Sementara Sita menyetir, Zhavia terganggu oleh pesan masuk dari Rama. Ia memilih membaca pesan Izzy terlebih dulu.

Izzy Ayumi Rheyzia
10.01- Zha, gue tau lo udah booking penginapan. Gue juga nggak salah buat nyuruh cancel, kan?! Lo nginap di rumah gue, deh.

10.11- Kalau lo nggak enak cancel, malam ini lo nginap di penginapan. Mulai malam besok lo nginap di rumah gue, ya. Lo bisa pake mobil gue buat operasional.

10.13- Gue ngirim supir juga buat lo. Kalau saja lo merasa nggak nyaman nyetir di Banda Aceh sendirian.

10.14- Zha, jangan tolak kebaikan gue, ya. Sorry banget gue nggak di tempat. At least, gue bisa servis lo, ya.

Izzy tersenyum. Temannya ini memang paling tidak bisa menerima kebaikan orang sekalipun. Dia pasti akan berpikir untuk membalasnya. Sayangnya, kebaikannya selalu disalahartikan. Izzy terlalu polos untuk menghadapi orang-orang berniat ke kiri.

Zhavia membalas cepat dengan satu pesab untuk menanggapi semua pesan Izzy.

Dear Izzy,
Gue udah di Banda Aceh dengan teman lo. Sita namanya. Kita lagi cari tempat makan yang enak. Malam ini gue akan nginap di Dreaming Inn. Akan gue pikirkan tawaran lo malam ini. Anyway, thanks banget atas sambutannya. Gue akan tinggal seminggu di Aceh.

Kirim.

Jempolnya gatal untuk mengetuk pesan dari Rama. Dia tahan demi kestabilan suasana hati di negeri orang. Satu nama itu bisa mengacaukan semuanya.

Ya, semuanya. Segalanya.

"Kak, suka ayam dan pedas-pedasan nggak?" Tanya Sita mengganggu semua pikirannya tentang Rama.

"Eumm... Boleh. Kebetulan aku suka banget sama ayam." Zhavia tidak bohong. Meskipun melihat gerai makanan fastfood di depannya akan membuat selera makannya menurun.

"Nggak apa-apa, ya, kita makan di sini?!" Sita memastikan lagi.

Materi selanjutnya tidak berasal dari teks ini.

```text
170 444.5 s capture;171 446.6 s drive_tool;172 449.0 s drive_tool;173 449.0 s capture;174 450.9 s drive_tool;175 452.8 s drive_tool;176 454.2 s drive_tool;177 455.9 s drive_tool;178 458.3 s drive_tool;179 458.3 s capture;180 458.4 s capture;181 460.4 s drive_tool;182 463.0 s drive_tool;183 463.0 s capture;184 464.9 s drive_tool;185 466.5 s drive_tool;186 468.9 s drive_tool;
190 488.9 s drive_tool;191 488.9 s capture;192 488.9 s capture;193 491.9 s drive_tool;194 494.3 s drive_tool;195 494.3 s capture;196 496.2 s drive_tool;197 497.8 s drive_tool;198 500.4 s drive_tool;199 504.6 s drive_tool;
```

"Oke. Dimana saja oke. Aku ikut kata tuan rumah, deh."

Keduanya turun dari Honda Jazz merah dengan plat BL. Langkah Zhavia terasa berat masuk ke Ayam Lepaas. Apalah daya, dia sedang dutraktir. Seringkali logika dan perut tidak bisa berkompromi melawan kenangan.

[^_^]

Kiara melongokkan kepala ke ruangan jurusan Syariah dan Ekonomi Islam. Senyumnya terkembang ketika melihat lelaki dengan uban yang mulai bertaburan itu duduk di balik meja kerja dengan posisi membelakangi. Lelaki itu pasti sedang tidur. Bebannya sebagai ketua prodi memang tidak bisa dipungkiri berat, namun Kiara tidak bisa berbuat apa-apa selain memperhatikan dari jauh.

Kasihan Safir, sejak memutuskan hidup sendiri jadi tidak terurus. Harusnya pikiran Safir bisa diubah. Kalau saja lelaki ini tidak keras kepala dengan keputusannya. Lelaki paling keras kepala yang pernah dia kenal sejak dan pernah masuk dalam hatinya.

"Hm, kamu masih memantau dia, kak?!" Sebuah suara mengejutkan Kiara. Kesal, ditepuknya pundak Gemina keras.

"Jangan keras bicara seperti itu. Gimana kalau didengar orang?" Tegurnya.

"Tapi memang benar, kan?" Tebak Gemina mendesak.

"Nggak. Kebetulan lewat saja."

"Ya, ampun, kak! Kamu tuh nggak bisa nyembunyiin apapun dari aku, kak."

"Kata siapa nggak bisa. Jangan sok tahu, ah!"

"Alahai, kak. Kamu tuh masih sama kayak dulu, ya. Nggak bisa kalau nggak kepo."

"Sudah! Atau aku nggak mau bicara lagi dengan kamu, Gem!"

Gemina mengangkat dua jari menandakan peace. "Baiklah, kak. Gemina Anastasia berjanji tidak akan mengganggu kak Kiara Halmahera dengan bapak itu."

Kiara memalingkan wajah cepat. Seolah dia sedang marah dan tidak menyukai sikap Gemina. Sebelum berlalu, ia melirik sekali lagi ke dalam ruangan. Lelaki itu masih terlelap dalam posisi duduk. Ingin rasanya dia masuk dan menyelimuti paha hingga kakinya. Suhu pendingin ruangan bisa menyebabkan Safir pilek di musim panas seperti ini. Dia tidak bisa melakukan apa-apa selain melewatinya.

[^_^]

Dear Olivers,
Pernahkah kalian ke Aceh? Jika pernah, apa yang paling berkesan dari Aceh?

Oh, ya. Nama kampus ini fiktif, ya. Jangan diambil hati karena saya tidak memilih setting dengan kampus besar di Banda Aceh seperti UIN Ar-Raniry atau Universitas Syiah Kuala.